Doch als sich die christdemokratischen Abgeordneten von ihrem Maltheser beim Drape-Geburtstag erhoben und sich zur Fraktionssitzung eine Treppe höher wieder niedergesetzt hatten, überraschte sie ihr Bruno Brandes (CDU-Kürzel: B. B.) mit einem neuen Coop: Was sich denn, so fragte er, durch den FDP-Beschluß geändert habe, schließlich komme es auf die Fraktion, nicht auf den Landeshauptausschuß der FDP an, und diese Fraktion müsse nun endlich zu einem klaren Votum gezwungen werden.
B. B. wußte auch wie: durch Einbringung eines konstruktiven Mißtrauensvotums gegen Ministerpräsident Diederichs. Die Unterschriften dafür hatte die CDU-Fraktion -- freilich in Erwartung eines positiven Koalitionsentscheids der FDP -- schon in der Vorwoche geleistet. Jetzt spekulierte Bruno (althochdeutsch: "der Braune") Brandes auf einen Zerfall der FDP-Fraktion und bezog auch die Schützenhilfe der NPD in sein Kalkül ein.

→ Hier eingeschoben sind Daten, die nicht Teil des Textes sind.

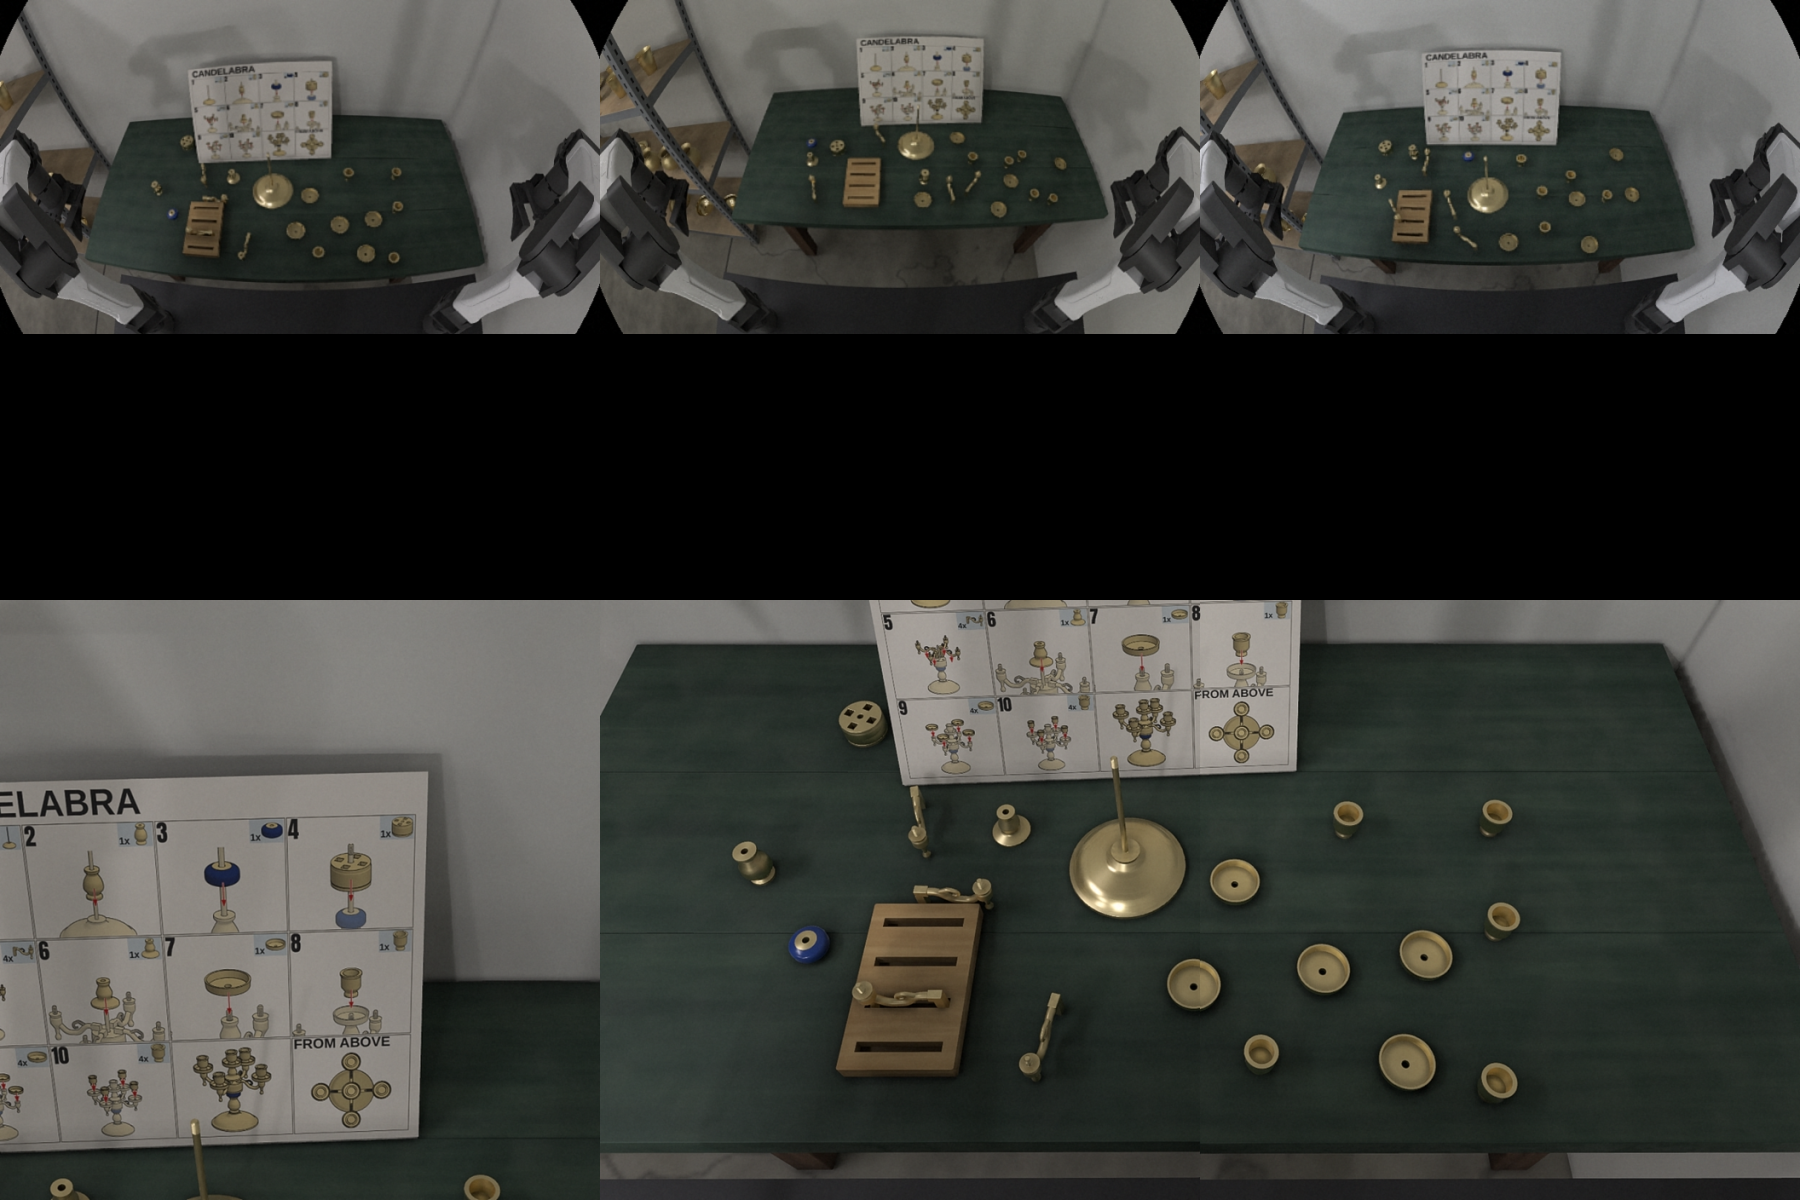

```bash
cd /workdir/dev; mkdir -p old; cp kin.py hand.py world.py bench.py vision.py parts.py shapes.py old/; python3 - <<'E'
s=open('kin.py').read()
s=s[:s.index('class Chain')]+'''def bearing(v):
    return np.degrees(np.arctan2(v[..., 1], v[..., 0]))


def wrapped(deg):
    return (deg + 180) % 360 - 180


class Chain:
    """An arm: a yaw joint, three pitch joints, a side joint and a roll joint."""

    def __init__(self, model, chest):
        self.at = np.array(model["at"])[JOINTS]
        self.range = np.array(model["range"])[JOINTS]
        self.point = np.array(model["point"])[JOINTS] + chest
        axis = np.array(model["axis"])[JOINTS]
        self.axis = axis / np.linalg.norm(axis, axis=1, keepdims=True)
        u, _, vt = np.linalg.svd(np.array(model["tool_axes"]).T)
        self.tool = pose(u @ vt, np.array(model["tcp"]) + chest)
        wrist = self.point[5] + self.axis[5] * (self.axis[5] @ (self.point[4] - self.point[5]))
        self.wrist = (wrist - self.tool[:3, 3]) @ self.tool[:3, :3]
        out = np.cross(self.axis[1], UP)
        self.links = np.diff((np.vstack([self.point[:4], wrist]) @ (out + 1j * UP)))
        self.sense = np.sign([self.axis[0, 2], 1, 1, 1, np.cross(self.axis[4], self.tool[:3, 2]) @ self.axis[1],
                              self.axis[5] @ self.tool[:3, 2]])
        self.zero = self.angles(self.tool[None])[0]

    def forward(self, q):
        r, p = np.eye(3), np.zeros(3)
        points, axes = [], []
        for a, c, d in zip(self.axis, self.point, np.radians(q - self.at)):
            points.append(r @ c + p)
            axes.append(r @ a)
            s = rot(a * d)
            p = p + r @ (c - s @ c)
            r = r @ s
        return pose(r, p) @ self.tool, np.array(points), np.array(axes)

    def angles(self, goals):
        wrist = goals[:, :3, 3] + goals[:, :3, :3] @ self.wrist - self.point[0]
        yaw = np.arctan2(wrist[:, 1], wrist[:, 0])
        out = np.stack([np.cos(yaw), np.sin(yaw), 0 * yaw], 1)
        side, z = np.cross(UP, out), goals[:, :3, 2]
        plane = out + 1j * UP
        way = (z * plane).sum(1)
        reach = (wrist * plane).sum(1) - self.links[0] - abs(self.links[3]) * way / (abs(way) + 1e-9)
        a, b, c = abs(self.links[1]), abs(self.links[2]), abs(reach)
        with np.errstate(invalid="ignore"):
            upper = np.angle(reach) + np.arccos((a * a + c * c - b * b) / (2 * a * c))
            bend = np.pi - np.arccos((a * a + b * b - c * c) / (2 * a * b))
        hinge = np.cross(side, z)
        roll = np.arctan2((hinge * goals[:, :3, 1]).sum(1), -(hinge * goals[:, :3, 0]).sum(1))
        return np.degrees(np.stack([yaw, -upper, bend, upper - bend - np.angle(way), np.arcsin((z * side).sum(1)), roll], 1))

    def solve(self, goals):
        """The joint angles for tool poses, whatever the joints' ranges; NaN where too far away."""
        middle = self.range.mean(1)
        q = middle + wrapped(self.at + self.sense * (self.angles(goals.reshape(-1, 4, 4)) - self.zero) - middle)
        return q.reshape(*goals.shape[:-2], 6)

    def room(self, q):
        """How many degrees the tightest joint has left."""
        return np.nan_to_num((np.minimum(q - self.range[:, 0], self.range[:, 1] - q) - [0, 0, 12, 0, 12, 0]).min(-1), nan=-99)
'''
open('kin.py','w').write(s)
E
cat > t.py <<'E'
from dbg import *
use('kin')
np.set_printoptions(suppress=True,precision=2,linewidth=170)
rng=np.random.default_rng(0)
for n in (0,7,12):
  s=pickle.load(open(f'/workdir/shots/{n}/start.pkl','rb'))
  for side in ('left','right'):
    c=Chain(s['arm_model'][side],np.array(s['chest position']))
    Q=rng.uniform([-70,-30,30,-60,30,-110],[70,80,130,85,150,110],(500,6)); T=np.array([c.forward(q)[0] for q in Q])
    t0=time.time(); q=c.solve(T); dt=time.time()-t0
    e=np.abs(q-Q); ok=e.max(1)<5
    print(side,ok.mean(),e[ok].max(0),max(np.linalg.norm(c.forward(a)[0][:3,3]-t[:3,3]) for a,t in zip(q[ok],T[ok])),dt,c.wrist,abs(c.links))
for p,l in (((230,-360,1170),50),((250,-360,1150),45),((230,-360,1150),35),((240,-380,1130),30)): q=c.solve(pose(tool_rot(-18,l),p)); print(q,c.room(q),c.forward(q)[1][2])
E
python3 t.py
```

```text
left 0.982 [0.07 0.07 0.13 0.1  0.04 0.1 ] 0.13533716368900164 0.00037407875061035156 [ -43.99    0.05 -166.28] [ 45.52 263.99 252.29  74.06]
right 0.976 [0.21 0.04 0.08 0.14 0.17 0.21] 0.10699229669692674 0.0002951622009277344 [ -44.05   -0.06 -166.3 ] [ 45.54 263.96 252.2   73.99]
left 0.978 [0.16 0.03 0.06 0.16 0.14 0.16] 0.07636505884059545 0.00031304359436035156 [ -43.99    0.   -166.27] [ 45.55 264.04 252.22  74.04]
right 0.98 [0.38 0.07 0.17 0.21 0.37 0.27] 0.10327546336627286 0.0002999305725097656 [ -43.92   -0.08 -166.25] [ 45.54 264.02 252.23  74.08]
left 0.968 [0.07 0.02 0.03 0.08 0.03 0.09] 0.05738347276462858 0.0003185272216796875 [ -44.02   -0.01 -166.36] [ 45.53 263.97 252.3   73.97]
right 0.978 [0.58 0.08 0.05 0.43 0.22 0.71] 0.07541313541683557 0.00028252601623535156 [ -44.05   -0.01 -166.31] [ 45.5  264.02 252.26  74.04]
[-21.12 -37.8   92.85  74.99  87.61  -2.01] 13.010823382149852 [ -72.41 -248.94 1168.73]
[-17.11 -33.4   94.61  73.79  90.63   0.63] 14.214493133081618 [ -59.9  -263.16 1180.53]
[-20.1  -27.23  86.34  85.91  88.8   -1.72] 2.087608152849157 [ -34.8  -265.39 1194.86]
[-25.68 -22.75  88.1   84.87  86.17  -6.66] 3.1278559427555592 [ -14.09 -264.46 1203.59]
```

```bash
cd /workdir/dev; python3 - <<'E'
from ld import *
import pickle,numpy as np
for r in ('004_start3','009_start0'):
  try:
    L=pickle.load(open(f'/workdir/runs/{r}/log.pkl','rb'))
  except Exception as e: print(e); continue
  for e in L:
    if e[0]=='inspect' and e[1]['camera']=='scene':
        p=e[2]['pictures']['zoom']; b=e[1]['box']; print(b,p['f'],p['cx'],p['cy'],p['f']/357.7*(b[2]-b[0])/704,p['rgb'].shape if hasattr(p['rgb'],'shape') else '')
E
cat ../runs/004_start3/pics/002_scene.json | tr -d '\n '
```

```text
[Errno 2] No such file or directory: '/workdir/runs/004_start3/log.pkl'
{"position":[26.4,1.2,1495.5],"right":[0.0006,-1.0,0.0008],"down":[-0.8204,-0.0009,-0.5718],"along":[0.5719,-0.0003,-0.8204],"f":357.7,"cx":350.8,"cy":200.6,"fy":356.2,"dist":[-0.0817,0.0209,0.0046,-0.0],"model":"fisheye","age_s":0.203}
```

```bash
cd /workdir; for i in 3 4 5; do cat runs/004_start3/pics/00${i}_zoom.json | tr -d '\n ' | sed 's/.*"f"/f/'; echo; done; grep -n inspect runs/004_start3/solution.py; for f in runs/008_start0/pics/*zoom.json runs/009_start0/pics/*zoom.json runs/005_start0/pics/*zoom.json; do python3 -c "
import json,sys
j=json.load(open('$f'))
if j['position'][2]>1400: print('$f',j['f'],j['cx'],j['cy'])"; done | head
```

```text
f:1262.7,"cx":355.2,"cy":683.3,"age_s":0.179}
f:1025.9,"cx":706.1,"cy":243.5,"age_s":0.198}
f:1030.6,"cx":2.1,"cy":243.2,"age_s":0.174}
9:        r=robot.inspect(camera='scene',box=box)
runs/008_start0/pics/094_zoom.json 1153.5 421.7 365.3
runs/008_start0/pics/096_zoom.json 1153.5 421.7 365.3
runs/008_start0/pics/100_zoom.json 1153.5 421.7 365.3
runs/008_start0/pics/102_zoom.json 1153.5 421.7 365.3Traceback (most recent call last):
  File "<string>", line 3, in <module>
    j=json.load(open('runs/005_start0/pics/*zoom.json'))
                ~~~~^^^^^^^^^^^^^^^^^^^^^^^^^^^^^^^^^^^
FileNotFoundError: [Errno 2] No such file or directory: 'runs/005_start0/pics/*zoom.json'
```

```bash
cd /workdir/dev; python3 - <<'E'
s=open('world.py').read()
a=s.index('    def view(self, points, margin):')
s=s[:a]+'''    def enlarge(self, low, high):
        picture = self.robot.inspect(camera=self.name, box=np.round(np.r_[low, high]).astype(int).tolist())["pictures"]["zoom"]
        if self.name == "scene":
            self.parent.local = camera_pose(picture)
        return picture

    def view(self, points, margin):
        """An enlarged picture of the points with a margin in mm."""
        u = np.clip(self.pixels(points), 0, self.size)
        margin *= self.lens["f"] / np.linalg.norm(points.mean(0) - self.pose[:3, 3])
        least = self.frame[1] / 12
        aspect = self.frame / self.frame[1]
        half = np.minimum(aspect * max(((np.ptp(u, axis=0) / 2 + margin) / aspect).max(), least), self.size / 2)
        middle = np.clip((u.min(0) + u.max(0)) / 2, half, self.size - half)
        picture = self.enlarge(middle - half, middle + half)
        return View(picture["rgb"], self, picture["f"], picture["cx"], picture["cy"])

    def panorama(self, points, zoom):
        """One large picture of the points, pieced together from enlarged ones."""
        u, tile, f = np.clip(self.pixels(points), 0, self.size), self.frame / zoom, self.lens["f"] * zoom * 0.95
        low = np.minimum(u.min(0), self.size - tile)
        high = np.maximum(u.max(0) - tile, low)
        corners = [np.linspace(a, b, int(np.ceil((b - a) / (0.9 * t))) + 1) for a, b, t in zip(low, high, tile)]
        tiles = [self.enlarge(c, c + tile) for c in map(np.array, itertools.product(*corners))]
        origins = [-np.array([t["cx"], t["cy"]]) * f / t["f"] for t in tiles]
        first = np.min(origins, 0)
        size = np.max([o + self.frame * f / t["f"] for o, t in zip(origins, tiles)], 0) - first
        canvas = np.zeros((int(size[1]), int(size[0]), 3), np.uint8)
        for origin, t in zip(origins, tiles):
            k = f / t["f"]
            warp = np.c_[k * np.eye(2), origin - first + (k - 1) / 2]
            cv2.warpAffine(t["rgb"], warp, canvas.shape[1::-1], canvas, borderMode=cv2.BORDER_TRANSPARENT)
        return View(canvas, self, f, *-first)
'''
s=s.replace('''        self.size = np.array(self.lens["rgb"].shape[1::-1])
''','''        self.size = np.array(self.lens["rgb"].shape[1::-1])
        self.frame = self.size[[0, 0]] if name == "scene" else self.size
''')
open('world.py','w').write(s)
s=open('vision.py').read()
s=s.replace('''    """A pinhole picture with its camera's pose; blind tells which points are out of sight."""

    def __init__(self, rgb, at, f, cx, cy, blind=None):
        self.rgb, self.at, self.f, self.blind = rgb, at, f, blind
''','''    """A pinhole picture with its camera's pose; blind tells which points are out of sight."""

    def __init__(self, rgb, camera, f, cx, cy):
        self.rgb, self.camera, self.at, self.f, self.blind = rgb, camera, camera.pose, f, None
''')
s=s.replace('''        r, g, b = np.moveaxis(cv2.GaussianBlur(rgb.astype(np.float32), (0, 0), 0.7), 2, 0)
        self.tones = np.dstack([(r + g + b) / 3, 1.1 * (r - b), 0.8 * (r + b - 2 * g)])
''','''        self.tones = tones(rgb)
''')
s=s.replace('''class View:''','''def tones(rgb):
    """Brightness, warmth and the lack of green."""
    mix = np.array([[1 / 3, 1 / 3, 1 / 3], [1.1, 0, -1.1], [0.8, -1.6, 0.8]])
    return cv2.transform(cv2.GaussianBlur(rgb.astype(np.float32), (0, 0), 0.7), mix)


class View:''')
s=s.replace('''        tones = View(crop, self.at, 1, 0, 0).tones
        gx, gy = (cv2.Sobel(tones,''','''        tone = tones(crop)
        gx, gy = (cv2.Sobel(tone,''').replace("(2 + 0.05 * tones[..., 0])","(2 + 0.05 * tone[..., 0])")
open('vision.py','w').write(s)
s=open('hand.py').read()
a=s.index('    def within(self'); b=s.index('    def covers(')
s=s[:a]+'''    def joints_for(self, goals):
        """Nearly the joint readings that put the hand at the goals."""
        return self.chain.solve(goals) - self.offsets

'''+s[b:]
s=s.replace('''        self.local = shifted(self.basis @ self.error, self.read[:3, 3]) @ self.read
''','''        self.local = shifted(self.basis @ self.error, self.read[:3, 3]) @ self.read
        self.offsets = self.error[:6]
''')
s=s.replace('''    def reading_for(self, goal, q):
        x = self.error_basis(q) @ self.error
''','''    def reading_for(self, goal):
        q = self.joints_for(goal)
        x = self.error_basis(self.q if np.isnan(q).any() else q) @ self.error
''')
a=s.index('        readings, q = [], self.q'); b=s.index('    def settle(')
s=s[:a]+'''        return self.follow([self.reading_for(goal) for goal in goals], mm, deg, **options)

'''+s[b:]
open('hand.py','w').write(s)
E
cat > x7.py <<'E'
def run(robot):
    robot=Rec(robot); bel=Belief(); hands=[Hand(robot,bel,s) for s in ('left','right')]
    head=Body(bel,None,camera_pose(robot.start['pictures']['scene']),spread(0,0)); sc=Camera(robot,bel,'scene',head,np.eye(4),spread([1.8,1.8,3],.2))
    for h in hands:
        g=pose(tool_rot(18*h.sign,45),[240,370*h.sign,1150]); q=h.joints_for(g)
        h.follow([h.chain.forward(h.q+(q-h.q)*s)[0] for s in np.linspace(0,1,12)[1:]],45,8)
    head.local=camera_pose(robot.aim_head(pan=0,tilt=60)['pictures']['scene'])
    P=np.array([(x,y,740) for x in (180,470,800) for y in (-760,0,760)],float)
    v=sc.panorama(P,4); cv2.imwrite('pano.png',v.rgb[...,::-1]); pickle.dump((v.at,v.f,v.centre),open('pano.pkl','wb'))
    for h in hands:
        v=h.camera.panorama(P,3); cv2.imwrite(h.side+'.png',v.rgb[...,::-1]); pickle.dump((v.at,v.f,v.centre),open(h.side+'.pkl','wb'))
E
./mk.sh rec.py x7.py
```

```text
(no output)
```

Und noch etwas reizte Brandes, 60, an dieser Rechnung: daß sein Widersacher, Landwirtschaftsminister und Landesvorsitzender Wilfried Hasselmann, 46 ("Wir mögen uns nicht"), dieses Manöver ablehnt und damit den Weg frei macht für einen CDU-Ministerpräsidenten Richard Langeheine, 70, jetzt Kultusminister -- den Brandes für den besten Vorgänger eines Ministerpräsidenten Brandes hält.
Daß die Fraktion bei sieben Gegenstimmen (darunter Justizminister Gustav Bosselmann> und vier Enthaltungen (darunter Hasselmann) ihrem wendigen Vorsitzenden folgte und das Mißtrauensvotum beschloß, hatte Brandes unter anderem einem Versäumnis der SPD zu danken.
Denn: Eigentlich hatte der Im heimatlichen Hannover weilende Bundesminister Egon Franke geplant, noch vor Beginn der CDU-Fraktionssitzung mit CDU-Hasselmann Gespräche über einen Neuwahltermin im Juni einzuleiten. Doch als am Vormittag die FDP-Unterhändler ihren SPD-Kollegen mitteilten, daß erst noch das Votum der Fraktion zum Beschluß des Landeshauptausschusses abgewartet werden müsse, und als überdies von der Drape-Feler durchsickerte, Brandes habe einen neuen Trick parat, unterblieb das Franke-Hasselmann-Gespräch. Bei der CDU verbreitete sich das Gerücht, die SPD wolle einmal mehr im Alleingang die Auflösung beantragen,
Diese Stimmung nutzte Bruno Brandes, in der Fraktion mit Hilfe Langeheines seinen Mißtrauensantrag durchzubringen. SPD-Fraktionschef Helmut Kasimier: "So wird hier mit einer Bedenkenlosigkeit ohnegleichen die Demokratie kaputtgemacht."